Cosa hanno in comune una montagna bucata, 6.500 isole patrimonio dell’Umanità, un ghiacciaio “nero”, il Circolo Polare Artico, sette sorelle rocciose, il vortice d’acqua più potente al mondo, una scala con 1129 scalini, un paesaggio carsico, e isole e spiagge e isole e cime e isole e laghi e isole e fiordi, e pascoli, porticcioli, prati, villaggi e boschi?

Hanno in comune l’Helgelandskysten: la più lunga e spettacolare delle 18 strade turistiche norvegesi!

Letteralmente significa “costa dell’Helgeland” e in effetti segue la strada costiera del distretto dell’Helgeland  – ovvero la parte della Contea di Nordland che sta a Sud del Circolo Polare Artico. La Helgelandskysten però non si limita all’Helgeland: supera il Circolo Polare Artico e si spinge a Nord, nel distretto di Salten, fino a Godøystraumen, alle porte di Bodø.
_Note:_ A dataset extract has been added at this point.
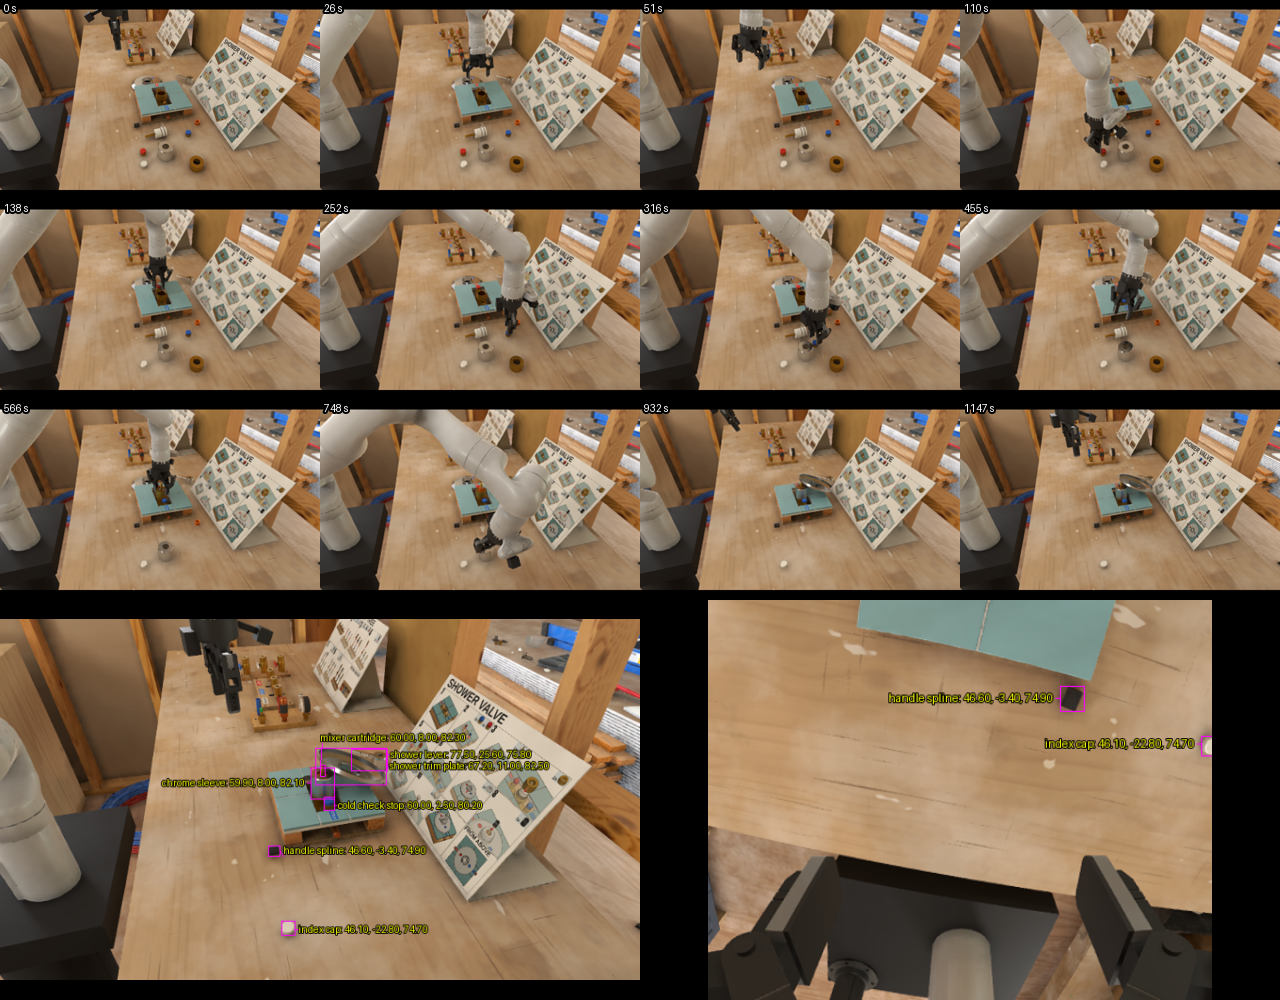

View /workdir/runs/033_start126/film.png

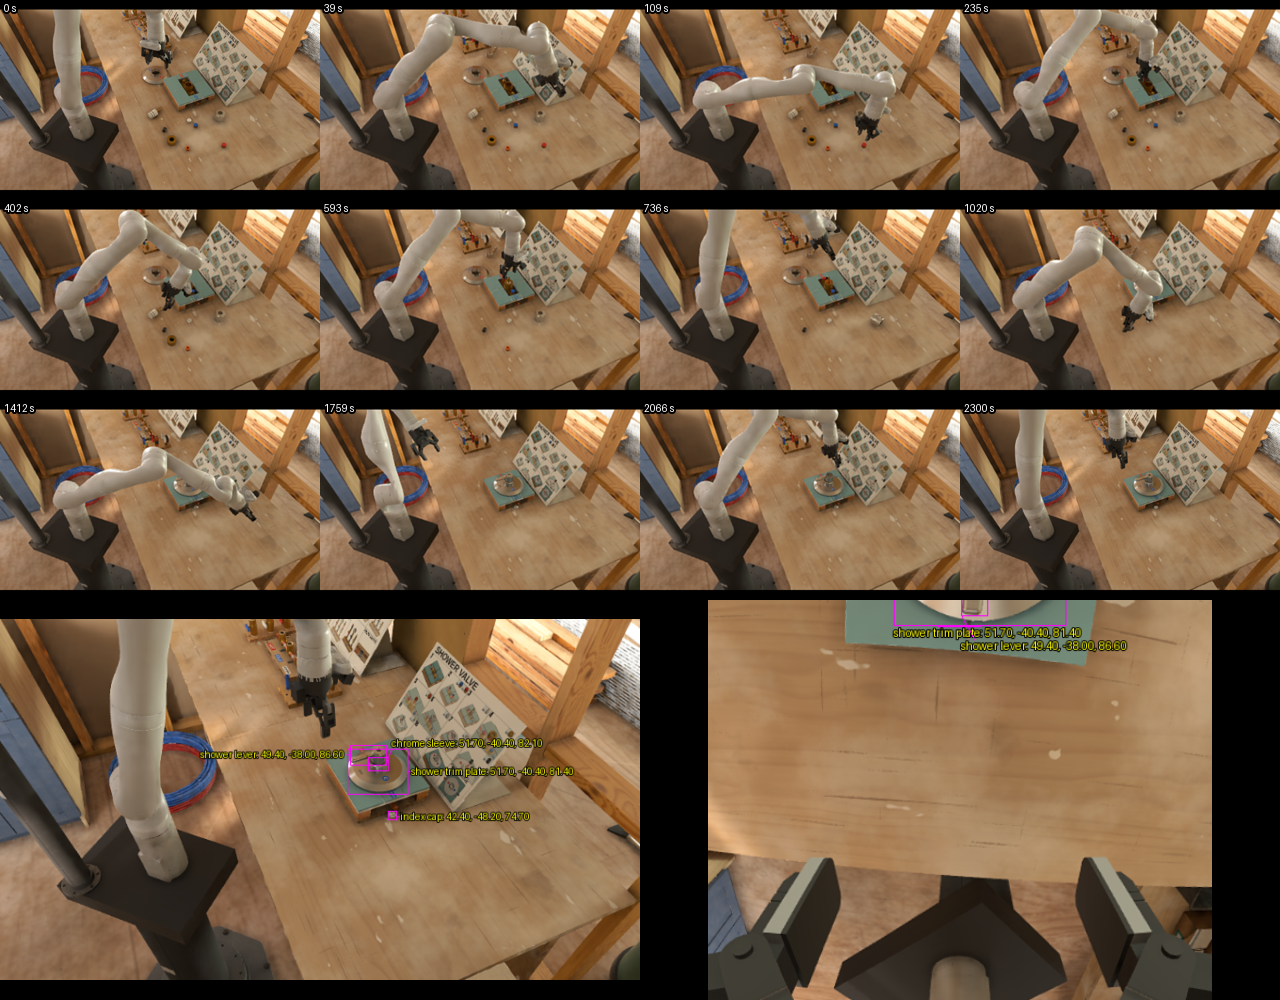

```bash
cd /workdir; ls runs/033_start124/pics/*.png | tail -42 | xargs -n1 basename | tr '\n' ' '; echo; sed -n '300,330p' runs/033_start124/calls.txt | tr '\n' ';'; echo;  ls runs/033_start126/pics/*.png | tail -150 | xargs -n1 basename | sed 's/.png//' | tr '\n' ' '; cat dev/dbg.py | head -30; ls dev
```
Inoltre è una strada “più-che-costiera” visto che spesso spicca un salto sopra il mare, ovvero si imbarca su un traghetto, e in alcuni casi sbarca direttamente sulle isole.

Il tracciato “completo e ufficiale” dell’Helgelandskysten prevede infatti ben 6 traghetti. Il tour che propongo in questa pagina ne prevede sempre 6 ma sceglie di fare un percorso alternativo (2 traghetti) in modo da includere Vega, l’isola principale dell’omonimo arcipelago che, con le sue 6.500 isole, è stato eletto Patrimonio Unesco nel 2004.

Vega, insieme a Torghatten (la montagna bucata) e a De Syv Søstre (Le sette sorelle, catena montuosa con 7 cime allineate) sono le celebrità dell’Helgelandskysten che sta sotto il Circolo Polare Artico (distretto di Helgeland).

Il ghiacciaio Svartisen (secondo ghiacciaio norvegese) insieme al relativo Parco Nazionale Saltfjellet-Svartisen, il vortice gigante di Saltstraumen, la Fikantrappa, antica scala in legno di salita alla vecchia centrale idroelettrica che conduce al Parco Nazionale Láhko con le sue curiosità carsiche, sono invece le attrazioni principali lungo l’Helgelandskysten che sta sopra il Circolo Polare Artico (distretto di Salten).

Poi c’è lui, il Circolo Polare Artico che non è solo un “confine teorico”, un luogo “mitico” ma una vera e propria esperienza scenografica ed emozionante se viene fatta via mare con il traghetto che da Kilboghamn porta a Jektvik. Gli ampi ponti panoramici del traghetto permettono di godere del sontuoso scenario di montagne e isole che, dalla distesa d’acqua, spuntano tutt’intorno. A metà dell’attraversata si lambisce poi la piccola penisola sulla quale si erge la gabbia di metallo che stilizza il Globo e che segna il passaggio della latitudine 66°33’39”.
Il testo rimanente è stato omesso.